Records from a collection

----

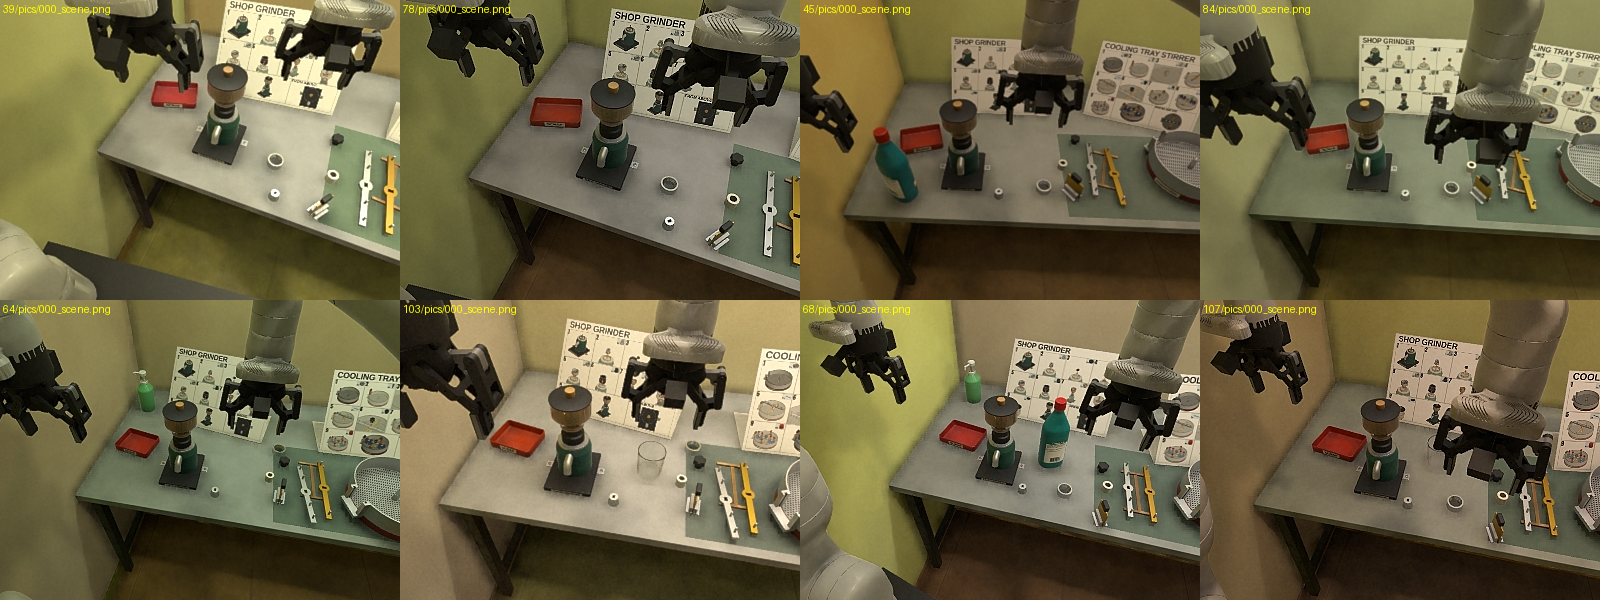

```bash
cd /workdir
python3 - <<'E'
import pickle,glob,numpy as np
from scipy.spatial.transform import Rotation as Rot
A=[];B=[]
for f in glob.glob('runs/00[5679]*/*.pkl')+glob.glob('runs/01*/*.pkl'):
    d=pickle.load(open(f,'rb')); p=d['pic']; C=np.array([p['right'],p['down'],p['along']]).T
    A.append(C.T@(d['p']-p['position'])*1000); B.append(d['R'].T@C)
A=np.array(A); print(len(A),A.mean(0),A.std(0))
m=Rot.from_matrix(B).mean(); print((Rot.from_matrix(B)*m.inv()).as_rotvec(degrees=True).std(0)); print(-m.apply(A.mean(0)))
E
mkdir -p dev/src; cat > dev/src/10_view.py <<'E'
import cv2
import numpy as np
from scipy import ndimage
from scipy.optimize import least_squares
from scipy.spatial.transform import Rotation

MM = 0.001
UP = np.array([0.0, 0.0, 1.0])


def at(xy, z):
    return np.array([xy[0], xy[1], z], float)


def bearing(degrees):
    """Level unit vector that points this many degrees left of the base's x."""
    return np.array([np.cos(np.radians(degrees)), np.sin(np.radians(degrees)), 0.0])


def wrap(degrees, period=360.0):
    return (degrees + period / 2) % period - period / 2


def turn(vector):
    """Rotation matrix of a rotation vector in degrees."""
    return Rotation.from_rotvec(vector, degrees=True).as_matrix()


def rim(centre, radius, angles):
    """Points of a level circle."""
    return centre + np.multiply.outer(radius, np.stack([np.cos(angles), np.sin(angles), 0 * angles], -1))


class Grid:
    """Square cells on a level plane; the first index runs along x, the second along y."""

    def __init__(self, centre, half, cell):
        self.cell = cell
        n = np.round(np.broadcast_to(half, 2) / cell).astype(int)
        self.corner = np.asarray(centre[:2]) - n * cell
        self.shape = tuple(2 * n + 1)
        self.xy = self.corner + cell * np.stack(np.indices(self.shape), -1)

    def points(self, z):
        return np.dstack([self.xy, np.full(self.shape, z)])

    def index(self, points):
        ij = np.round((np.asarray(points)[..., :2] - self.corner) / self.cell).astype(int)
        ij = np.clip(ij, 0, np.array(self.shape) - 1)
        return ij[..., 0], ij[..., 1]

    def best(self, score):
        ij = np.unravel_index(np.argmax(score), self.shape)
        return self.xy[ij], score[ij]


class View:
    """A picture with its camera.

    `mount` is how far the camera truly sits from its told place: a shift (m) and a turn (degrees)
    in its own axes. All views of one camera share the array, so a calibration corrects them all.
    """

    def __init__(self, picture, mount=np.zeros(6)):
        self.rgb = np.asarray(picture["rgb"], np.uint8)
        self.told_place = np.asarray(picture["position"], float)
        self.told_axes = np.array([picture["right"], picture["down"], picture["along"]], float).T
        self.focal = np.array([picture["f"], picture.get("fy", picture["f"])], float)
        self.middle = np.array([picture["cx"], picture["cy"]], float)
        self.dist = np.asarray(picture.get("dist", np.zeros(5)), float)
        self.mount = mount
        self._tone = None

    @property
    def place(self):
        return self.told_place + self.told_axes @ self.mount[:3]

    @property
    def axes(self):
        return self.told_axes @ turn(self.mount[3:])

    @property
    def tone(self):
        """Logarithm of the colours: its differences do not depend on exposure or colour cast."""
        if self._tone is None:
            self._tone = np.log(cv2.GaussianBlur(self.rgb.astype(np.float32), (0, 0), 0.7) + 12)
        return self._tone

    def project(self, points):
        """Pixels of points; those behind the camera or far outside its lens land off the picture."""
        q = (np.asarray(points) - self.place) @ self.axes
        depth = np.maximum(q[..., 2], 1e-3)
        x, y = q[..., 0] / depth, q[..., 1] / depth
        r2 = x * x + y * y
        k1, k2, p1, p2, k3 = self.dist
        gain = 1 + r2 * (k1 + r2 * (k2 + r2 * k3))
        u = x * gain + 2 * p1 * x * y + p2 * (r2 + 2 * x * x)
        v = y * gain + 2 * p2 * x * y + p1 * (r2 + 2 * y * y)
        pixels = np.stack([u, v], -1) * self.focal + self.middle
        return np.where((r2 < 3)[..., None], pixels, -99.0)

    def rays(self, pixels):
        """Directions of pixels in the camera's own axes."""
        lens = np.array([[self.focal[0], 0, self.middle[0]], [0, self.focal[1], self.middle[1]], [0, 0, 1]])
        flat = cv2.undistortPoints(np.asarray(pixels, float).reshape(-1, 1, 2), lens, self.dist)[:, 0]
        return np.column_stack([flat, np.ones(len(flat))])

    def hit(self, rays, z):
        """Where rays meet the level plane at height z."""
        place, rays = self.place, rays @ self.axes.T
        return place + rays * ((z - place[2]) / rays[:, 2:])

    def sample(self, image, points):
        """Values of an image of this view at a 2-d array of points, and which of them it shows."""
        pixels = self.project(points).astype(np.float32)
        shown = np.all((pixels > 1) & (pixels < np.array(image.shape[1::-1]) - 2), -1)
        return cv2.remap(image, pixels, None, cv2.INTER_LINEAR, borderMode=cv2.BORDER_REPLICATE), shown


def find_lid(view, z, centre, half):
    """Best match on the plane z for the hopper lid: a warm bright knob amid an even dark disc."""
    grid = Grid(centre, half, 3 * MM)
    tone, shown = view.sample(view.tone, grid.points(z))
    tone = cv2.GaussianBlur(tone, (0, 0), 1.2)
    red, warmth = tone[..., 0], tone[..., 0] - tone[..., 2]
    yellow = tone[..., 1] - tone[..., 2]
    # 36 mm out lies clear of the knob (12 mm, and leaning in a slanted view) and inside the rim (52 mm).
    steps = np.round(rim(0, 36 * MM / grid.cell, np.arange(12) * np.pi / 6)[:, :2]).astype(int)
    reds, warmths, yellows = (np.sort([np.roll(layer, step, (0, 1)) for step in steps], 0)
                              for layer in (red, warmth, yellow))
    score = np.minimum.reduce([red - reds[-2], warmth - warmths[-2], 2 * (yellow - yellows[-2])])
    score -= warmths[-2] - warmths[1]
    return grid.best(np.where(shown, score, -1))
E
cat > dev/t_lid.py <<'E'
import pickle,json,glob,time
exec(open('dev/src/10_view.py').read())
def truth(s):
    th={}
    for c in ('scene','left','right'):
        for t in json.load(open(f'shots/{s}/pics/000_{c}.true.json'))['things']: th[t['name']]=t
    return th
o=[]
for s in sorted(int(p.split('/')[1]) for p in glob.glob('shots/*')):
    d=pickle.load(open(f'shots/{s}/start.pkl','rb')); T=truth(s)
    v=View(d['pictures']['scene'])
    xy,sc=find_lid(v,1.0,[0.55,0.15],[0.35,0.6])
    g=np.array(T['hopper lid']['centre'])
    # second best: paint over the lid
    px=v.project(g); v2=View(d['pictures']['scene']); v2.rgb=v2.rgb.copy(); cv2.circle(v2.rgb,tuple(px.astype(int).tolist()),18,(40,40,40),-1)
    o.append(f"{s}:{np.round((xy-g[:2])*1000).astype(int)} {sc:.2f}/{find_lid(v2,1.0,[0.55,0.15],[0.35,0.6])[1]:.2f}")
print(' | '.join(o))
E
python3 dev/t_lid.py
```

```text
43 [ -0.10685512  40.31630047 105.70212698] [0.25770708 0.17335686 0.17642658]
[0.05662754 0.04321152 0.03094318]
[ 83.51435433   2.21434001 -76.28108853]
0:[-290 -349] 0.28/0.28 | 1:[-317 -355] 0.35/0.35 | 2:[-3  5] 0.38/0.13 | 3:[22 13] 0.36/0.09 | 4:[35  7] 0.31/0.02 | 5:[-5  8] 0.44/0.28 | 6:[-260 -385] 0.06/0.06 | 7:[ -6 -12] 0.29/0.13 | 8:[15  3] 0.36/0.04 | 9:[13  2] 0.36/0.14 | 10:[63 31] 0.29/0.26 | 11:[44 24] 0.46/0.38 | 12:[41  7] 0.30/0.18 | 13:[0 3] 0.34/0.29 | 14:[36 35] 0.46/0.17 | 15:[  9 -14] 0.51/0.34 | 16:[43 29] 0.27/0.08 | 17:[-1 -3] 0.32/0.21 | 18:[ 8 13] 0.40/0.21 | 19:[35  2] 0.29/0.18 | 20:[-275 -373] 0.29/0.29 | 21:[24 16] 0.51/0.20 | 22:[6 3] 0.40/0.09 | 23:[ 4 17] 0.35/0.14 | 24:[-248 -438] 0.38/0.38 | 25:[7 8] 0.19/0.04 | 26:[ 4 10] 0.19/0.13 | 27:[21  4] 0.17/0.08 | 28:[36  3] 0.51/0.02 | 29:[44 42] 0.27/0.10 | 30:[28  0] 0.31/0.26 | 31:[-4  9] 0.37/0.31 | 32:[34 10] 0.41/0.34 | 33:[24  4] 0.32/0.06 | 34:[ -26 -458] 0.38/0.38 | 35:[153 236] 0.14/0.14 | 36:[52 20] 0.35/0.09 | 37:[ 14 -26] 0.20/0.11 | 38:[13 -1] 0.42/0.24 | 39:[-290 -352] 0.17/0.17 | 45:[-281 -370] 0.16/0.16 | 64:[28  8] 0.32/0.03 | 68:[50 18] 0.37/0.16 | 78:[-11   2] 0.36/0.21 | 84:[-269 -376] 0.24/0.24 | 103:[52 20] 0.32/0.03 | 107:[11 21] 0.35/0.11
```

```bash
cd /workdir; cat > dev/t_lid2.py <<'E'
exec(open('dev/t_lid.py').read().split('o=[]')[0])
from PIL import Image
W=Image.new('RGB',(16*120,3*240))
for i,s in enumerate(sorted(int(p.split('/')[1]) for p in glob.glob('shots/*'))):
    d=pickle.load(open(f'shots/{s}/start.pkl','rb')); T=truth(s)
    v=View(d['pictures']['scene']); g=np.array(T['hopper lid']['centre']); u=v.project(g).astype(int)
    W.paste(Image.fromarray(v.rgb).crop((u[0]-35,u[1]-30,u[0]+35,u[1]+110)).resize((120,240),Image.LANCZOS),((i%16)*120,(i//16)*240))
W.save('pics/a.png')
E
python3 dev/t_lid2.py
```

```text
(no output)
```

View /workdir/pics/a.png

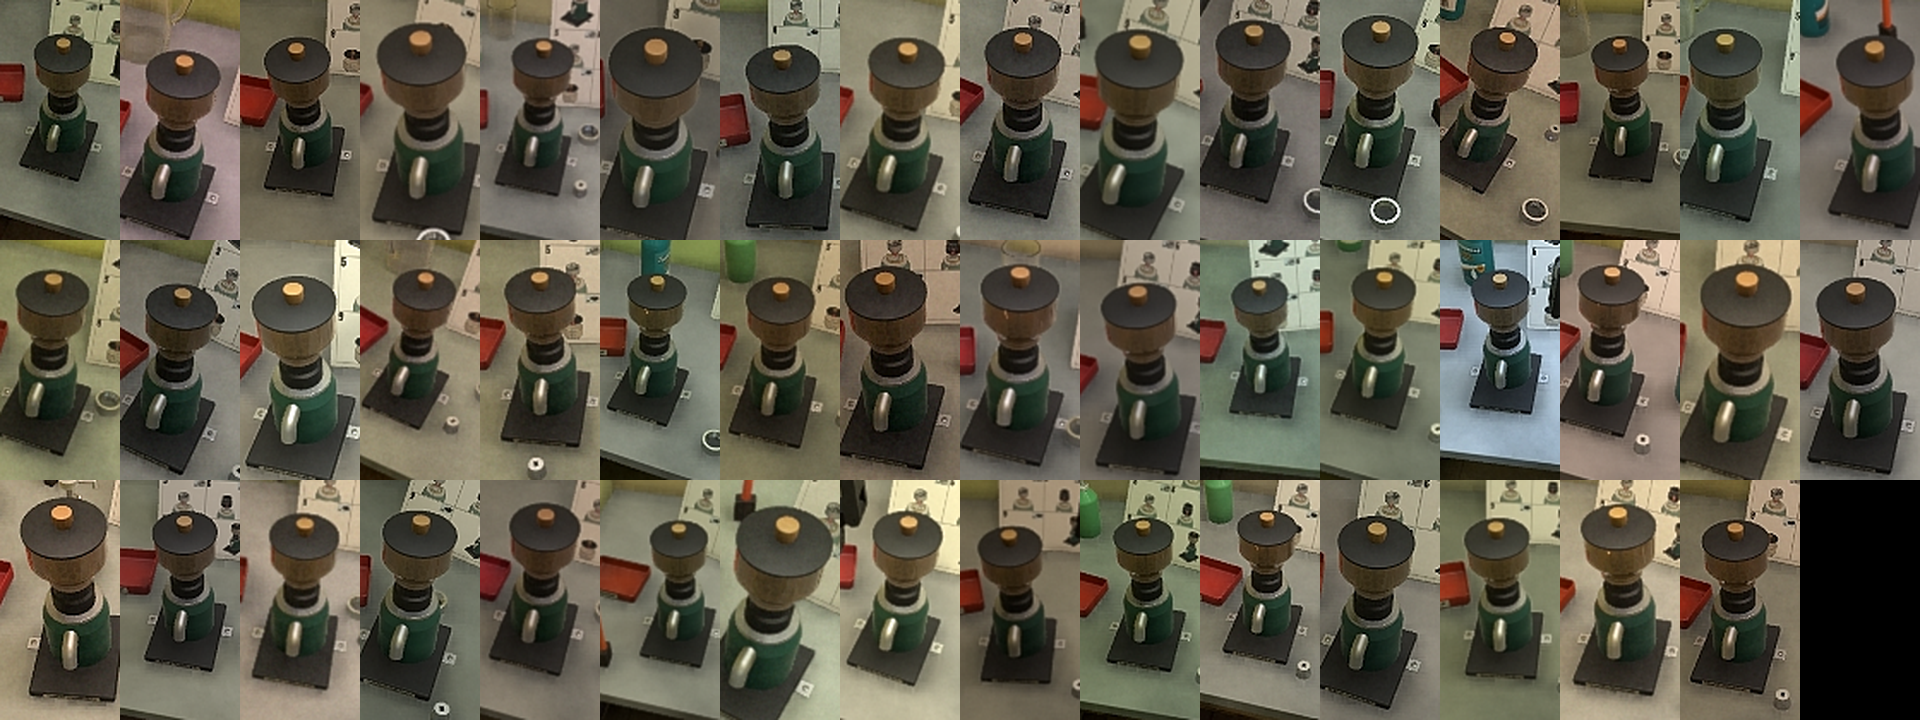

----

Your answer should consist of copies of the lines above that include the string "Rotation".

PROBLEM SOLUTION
from scipy.spatial.transform import Rotation as Rot
from scipy.spatial.transform import Rotation
    """Rotation matrix of a rotation vector in degrees."""
    return Rotation.from_rotvec(vector, degrees=True).as_matrix()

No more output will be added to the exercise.